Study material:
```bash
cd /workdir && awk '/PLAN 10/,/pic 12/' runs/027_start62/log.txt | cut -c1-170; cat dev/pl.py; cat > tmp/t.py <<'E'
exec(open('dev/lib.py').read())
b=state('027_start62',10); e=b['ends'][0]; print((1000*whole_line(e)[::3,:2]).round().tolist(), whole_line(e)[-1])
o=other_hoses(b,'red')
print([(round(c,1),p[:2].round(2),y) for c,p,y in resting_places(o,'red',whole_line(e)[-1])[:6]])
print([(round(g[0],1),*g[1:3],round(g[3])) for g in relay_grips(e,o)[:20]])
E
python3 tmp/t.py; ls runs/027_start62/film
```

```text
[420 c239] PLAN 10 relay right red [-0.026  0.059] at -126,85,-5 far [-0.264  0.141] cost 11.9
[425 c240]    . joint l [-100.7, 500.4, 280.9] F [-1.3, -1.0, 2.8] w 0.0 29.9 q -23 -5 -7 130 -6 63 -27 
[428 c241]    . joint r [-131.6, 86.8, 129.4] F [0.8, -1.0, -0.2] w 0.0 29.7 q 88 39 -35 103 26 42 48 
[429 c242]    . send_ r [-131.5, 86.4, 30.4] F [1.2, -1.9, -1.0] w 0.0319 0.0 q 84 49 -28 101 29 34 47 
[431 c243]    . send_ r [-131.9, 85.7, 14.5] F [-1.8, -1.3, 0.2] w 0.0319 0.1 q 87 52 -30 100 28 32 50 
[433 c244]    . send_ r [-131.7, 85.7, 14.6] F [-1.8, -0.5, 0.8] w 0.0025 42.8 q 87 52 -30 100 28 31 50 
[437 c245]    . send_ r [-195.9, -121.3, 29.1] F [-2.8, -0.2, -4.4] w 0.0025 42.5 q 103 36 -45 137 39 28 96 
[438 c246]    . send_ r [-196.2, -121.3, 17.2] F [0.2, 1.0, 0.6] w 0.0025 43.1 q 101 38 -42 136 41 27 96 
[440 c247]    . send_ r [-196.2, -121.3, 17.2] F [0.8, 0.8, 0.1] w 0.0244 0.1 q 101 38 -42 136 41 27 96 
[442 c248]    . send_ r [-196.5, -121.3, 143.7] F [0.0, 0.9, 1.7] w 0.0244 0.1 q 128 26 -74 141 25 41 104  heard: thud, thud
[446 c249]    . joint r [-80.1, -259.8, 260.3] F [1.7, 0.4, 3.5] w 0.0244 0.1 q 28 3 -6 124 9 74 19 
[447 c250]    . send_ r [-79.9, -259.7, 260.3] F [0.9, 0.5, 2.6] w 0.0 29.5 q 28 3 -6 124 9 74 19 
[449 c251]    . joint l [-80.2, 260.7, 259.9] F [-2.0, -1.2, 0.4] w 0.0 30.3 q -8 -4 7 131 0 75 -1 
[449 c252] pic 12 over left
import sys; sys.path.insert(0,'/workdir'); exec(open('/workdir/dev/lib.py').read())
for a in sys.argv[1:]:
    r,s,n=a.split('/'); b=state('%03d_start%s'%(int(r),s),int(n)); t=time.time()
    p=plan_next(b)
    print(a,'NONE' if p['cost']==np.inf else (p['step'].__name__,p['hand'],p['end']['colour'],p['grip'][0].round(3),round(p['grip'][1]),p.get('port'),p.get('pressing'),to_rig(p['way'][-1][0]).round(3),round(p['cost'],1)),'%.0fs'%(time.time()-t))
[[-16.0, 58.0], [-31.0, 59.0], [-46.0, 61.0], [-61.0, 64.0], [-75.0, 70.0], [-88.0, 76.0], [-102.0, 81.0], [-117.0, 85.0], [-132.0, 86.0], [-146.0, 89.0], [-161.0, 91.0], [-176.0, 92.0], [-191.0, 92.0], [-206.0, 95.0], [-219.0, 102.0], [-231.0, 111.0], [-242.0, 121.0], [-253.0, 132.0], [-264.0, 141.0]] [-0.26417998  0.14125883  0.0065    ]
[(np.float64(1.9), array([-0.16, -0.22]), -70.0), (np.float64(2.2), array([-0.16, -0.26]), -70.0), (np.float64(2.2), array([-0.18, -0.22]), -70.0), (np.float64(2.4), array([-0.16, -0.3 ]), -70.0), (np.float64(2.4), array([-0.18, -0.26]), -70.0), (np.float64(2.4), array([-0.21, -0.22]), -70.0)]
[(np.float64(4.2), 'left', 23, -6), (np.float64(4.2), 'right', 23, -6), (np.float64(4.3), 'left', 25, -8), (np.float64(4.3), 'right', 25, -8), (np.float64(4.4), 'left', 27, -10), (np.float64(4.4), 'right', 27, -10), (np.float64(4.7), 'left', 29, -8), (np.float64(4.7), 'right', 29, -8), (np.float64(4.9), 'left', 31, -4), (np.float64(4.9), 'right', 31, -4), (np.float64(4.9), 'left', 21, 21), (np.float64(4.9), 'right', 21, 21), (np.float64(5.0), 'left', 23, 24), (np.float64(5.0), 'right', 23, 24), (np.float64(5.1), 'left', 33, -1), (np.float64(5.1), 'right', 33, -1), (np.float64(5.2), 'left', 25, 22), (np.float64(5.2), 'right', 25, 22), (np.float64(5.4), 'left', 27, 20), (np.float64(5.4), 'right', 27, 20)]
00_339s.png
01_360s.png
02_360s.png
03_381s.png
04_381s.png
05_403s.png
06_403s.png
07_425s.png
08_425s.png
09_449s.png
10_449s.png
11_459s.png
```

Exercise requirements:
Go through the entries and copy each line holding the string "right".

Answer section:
[420 c239] PLAN 10 relay right red [-0.026  0.059] at -126,85,-5 far [-0.264  0.141] cost 11.9
[(np.float64(4.2), 'left', 23, -6), (np.float64(4.2), 'right', 23, -6), (np.float64(4.3), 'left', 25, -8), (np.float64(4.3), 'right', 25, -8), (np.float64(4.4), 'left', 27, -10), (np.float64(4.4), 'right', 27, -10), (np.float64(4.7), 'left', 29, -8), (np.float64(4.7), 'right', 29, -8), (np.float64(4.9), 'left', 31, -4), (np.float64(4.9), 'right', 31, -4), (np.float64(4.9), 'left', 21, 21), (np.float64(4.9), 'right', 21, 21), (np.float64(5.0), 'left', 23, 24), (np.float64(5.0), 'right', 23, 24), (np.float64(5.1), 'left', 33, -1), (np.float64(5.1), 'right', 33, -1), (np.float64(5.2), 'left', 25, 22), (np.float64(5.2), 'right', 25, 22), (np.float64(5.4), 'left', 27, 20), (np.float64(5.4), 'right', 27, 20)]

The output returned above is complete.